Als kind begon Ingrid al met dichten, en toen ze volwassen was, maakte ze deel uit van een prominent gezelschap kunstenaars, de Sestigers, die zich alleen met literatuur bezig hielden, maar die zich ook verzetten tegen de apartheid. Haar succes maakte haar echter niet gelukkig. Haar dochtertje evenmin. En grote liefde Jack Cope (Liam Cunningham), een schrijver die haar tijdelijk voor de waanzin wist te behoeden, hield het ook al niet met haar uit.
Het wordt inmiddels een beetje saai om deze constatering te doen, maar toch: Van Houten is erg overtuigend in haar rol, en ze heeft schijnbaar geen moeite met het brede scala aan emoties dat Jonker ondergaat. Van kwetsbaar, verliefd en broos tot hard en ongevoelig; het volgt elkaar allemaal natuurlijk op.
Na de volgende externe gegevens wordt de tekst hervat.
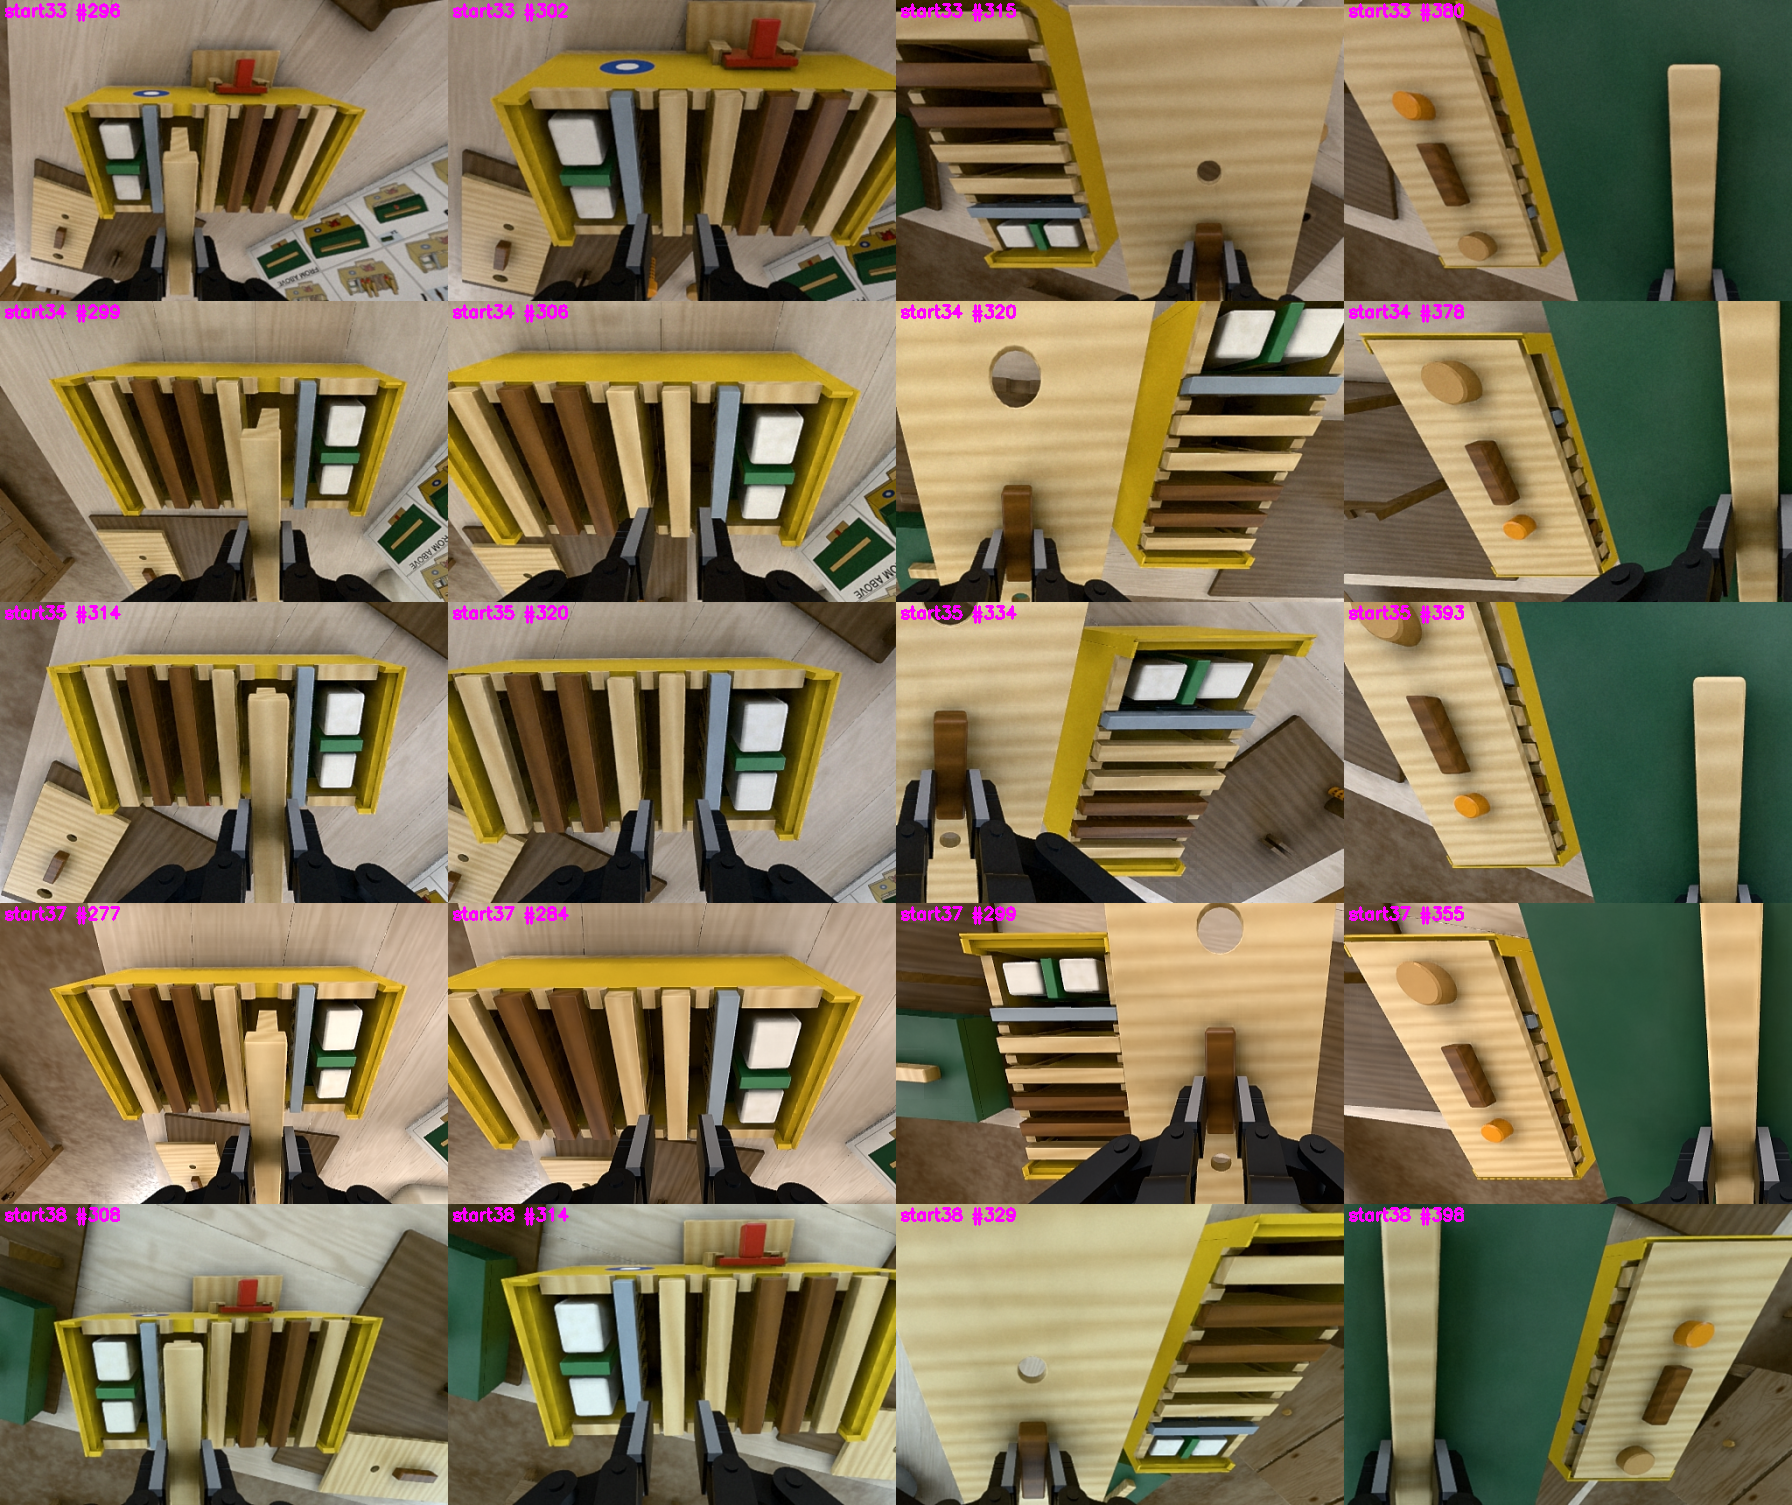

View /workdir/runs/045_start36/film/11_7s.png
De gedoemde romance met Jack wordt bovendien op subtiele wijze gebracht; als kijker geloof je in hun liefde, maar snap je ook dat iemand als Ingrid, met haar woede-aanvallen, drankzucht en depressies, geen grote kans heeft op een happily ever after. En dan zijn er nog de sterke scènes tussen haar en haar harteloze pa (Rutger Hauer) – die zijn leven nota bene in dienst stelde van het toenmalige regime – met wie ze een levenslange koude oorlog voert.
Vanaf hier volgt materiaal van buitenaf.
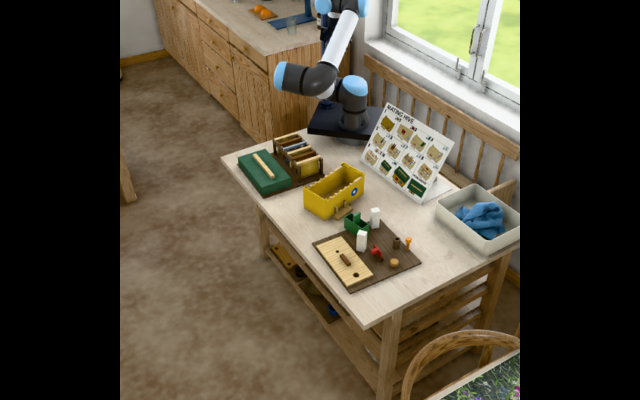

‘Black Butterflies’ zal niet iedereen behagen: het verhaal is erg dramatisch en serieus, en Van der Oest gunt haar publiek nauwelijks een hapje lucht. Het egoïsme en het ogenschijnlijke gebrek aan zelfreflectie van de hoofdpersoon staat gemakkelijk identificatie bovendien in de weg, die is geen film waarin je automatisch sympathie voelt voor de heldin. De regisseuse heeft dat probleem echter op slimmem manier opgelost: steeds als je Ingrid dreigt op te geven, laat ze via een voice-over haar poëzie horen, en herinnert ze je er zo aan hoeveel diepte, hoeveel schoonheid er in haar zat.
Dat het camerawerk prachtig is en de landschappen van de Zuid-Afrikaanse kust adembenemend zijn, doet de boel ook geen kwaad. En als je dan in de laatste scène de stem hoort van Nelson Mandela, die Jonkers politieke gedicht ‘Die Kind Wat Doodgeskiet Is Deur Soldate By Nyanga’ voorlas tijdens zijn eerste toespraak als president voor het parlement, kun je niet anders dan stellen dat Jonker bijna veertig jaar na haar dood een eerbetoon heeft gekregen dat ze verdiende!